Lexbase Hebdo - édition affaires vous propose de retrouver, cette semaine, la chronique de Pierre-Michel Le Corre, Professeur à l'Université Nice Côte d'Azur, Directeur du Master 2 Droit des entreprises en difficulté de la Faculté de droit de Nice, Membre CERDP (EA 1201), Avocat au barreau de Nice. L'auteur a sélectionné deux arrêts rendus par la Chambre commerciale de la Cour de cassation le 10 janvier 2018 : dans le premier, elle retient l'absence d'autorité de chose jugée du rejet d'une demande de condamnation d'une caution fondée sur la suspension des actions pendant la période d'observation (Cass. com., 10 janvier 2018, n° 15-15.897, F-D) ; dans le second, elle vient, pour la première fois, condamner un créancier sur le fondement de l'article L. 650-1 du Code de commerce, en retenant son immixtion caractérisée dans le cadre d'un crédit ruineux (Cass. com., 10 janvier 2018, n° 16-10.824, FS-D).
  • Absence d'autorité de chose jugée du rejet d'une demande de condamnation d'une caution fondée sur la suspension des actions pendant la période d'observation (Cass. com., 10 janvier 2018, n° 15-15.897, F-D N° Lexbase : A1927XAM ; cf. l’Ouvrage "Entreprises en difficulté" N° Lexbase : E3825EXX)

L'article L. 622-28, alinéa 2, du Code de commerce (N° Lexbase : L1072KZQ) prévoit que "le jugement d'ouverture suspend jusqu'au jugement arrêtant le plan ou prononçant la liquidation toute action contre les personnes physiques coobligées ou ayant consenti un cautionnement ou une garantie autonome. Le tribunal peut ensuite leur accorder des délais ou un différé de paiement dans la limite de deux ans". Ce texte, qui régit la procédure de sauvegarde, est applicable en redressement judiciaire (C. com., art. L. 631-14, I, devenu C. com., art. L. 631-14, al. 1er, N° Lexbase : L7317IZZ, réd. ord. 18 décembre 2008 N° Lexbase : L2777ICT). Il y a ainsi une suspension des actions pendant la période d'observation de la procédure de sauvegarde et de redressement judiciaire.

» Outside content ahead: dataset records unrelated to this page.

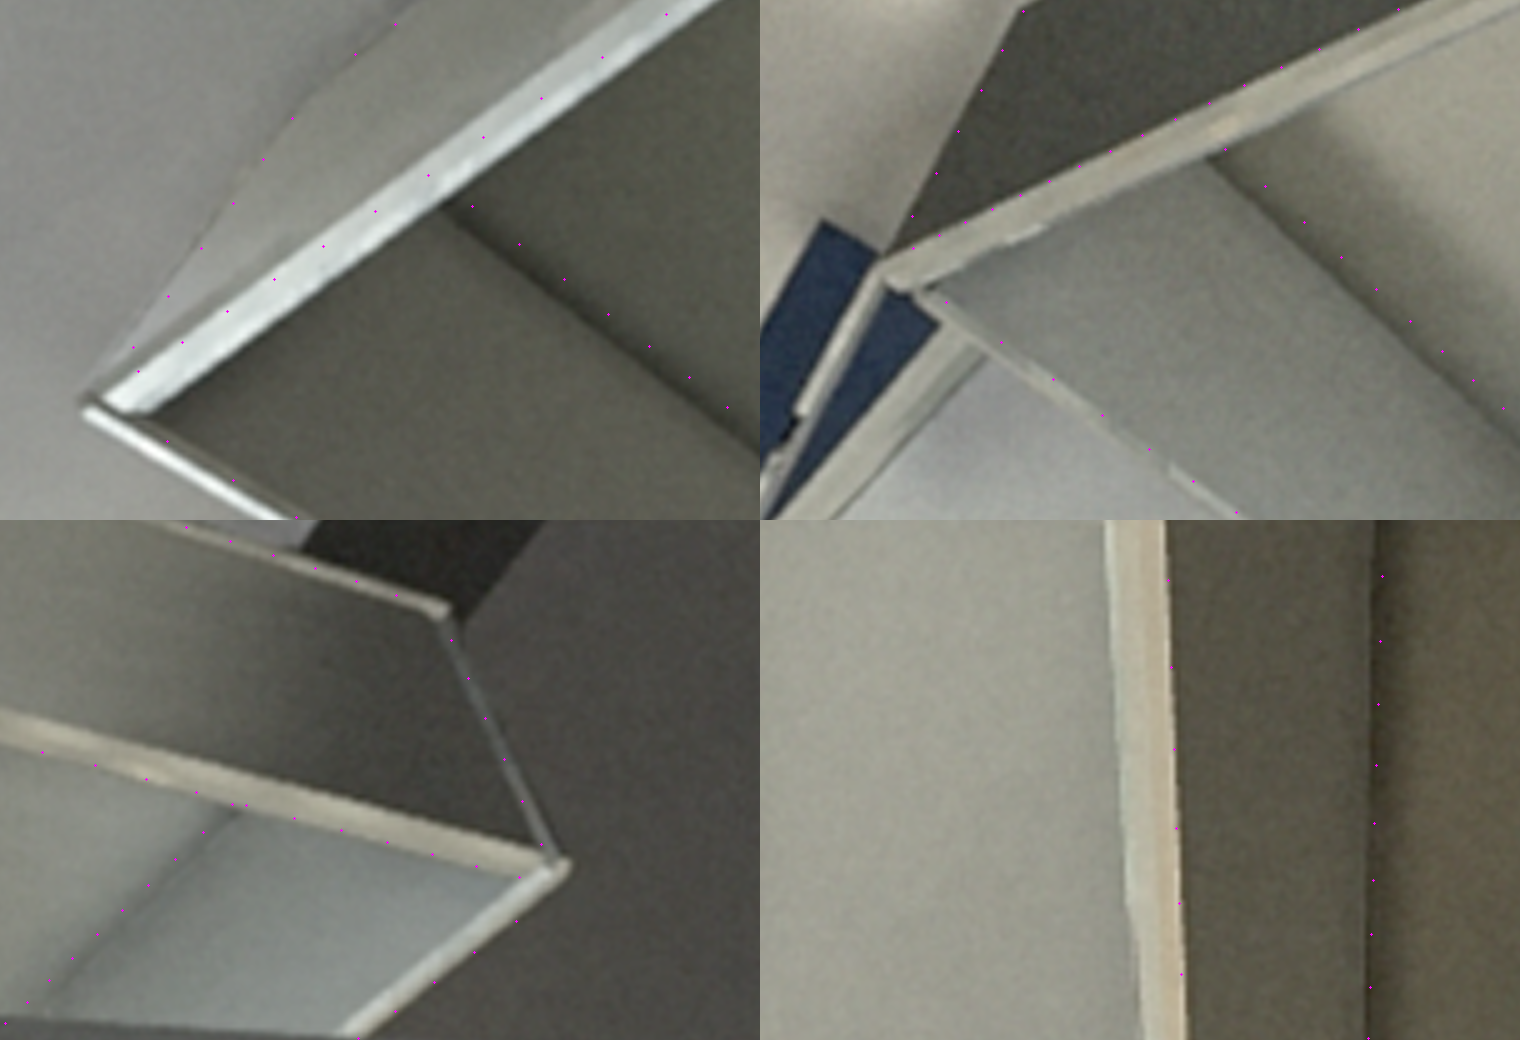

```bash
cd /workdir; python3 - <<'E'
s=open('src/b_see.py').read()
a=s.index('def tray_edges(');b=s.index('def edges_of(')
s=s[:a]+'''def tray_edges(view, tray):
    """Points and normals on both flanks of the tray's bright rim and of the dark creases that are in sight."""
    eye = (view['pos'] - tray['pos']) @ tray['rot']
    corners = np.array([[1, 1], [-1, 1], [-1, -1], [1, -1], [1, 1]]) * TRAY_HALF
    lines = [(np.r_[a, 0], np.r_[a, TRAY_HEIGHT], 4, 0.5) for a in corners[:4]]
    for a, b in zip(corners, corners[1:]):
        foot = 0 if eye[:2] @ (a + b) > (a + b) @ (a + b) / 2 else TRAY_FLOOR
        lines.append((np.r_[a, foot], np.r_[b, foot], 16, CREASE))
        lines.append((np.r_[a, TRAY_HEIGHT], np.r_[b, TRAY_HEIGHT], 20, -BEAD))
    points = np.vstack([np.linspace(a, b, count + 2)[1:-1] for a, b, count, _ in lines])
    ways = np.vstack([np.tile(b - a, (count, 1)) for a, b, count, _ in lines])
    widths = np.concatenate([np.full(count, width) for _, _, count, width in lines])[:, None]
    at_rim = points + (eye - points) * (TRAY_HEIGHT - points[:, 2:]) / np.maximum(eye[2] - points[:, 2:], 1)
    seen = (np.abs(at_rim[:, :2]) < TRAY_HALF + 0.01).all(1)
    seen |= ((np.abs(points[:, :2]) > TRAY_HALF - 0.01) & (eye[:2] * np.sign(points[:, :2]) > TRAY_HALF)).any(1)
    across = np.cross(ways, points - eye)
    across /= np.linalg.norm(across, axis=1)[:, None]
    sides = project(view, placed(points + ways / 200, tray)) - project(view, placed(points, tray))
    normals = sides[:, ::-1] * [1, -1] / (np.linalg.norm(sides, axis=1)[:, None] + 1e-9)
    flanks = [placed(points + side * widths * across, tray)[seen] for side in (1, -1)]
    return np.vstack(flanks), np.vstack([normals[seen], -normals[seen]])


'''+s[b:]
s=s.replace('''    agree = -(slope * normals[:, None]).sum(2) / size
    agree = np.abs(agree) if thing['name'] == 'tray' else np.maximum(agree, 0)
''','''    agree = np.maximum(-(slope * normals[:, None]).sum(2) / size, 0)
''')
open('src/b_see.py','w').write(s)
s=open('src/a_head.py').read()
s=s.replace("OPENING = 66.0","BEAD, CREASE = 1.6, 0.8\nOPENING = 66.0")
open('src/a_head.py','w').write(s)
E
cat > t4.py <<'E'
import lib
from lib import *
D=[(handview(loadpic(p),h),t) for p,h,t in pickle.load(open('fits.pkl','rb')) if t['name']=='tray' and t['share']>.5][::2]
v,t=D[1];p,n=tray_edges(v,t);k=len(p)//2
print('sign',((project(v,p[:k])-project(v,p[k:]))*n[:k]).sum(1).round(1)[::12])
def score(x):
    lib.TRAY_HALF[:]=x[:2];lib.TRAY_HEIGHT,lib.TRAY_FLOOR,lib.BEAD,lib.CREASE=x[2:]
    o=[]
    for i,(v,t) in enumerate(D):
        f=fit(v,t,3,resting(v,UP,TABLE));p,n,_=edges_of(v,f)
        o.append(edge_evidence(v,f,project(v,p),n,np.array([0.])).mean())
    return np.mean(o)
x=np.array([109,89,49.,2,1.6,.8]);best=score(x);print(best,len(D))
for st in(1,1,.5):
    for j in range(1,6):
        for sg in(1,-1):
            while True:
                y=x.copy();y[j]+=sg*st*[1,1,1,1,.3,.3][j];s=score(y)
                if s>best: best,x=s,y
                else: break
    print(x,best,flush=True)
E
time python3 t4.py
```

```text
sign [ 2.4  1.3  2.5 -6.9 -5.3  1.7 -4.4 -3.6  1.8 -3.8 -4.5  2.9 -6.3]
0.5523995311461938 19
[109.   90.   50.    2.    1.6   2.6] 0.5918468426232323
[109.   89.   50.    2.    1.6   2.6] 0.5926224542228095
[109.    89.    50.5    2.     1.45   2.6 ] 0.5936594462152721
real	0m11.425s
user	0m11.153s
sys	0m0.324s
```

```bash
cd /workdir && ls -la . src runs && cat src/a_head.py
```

La jurisprudence l'a analysée, non en une exception de procédure, mais en une fin de non-recevoir. La Cour de cassation a considéré que la règle de la suspension des poursuites individuelles contre les cautions est édictée aux seules fins de protection des cautions, ne peut donc être soulevée pour la première fois devant la Cour de cassation, et ne peut être soulevée d'office (1). Il ne s'agit donc pas d'une fin de non-recevoir d'ordre public.

La disposition ici analysée suspend "toutes actions". L'action entamée avant jugement d'ouverture de la procédure de sauvegarde ou de redressement judiciaire sera suspendue pendant toute la durée de la période d'observation et pourra être poursuivie après arrêté du plan ou prononcé de la liquidation judiciaire (2).

En bonne logique, le tribunal ne devrait pas rejeter la demande introduite avant le jugement d'ouverture. Il devrait décider un renvoi du dossier au rôle d'attente de la juridiction jusqu'à ce que la suspension ait pris fin. Le créancier, après adoption du plan ou conversion en liquidation judiciaire peut alors faire sortir l'affaire du rôle d'attente et reprendre l'instance pour obtenir la condamnation de la caution.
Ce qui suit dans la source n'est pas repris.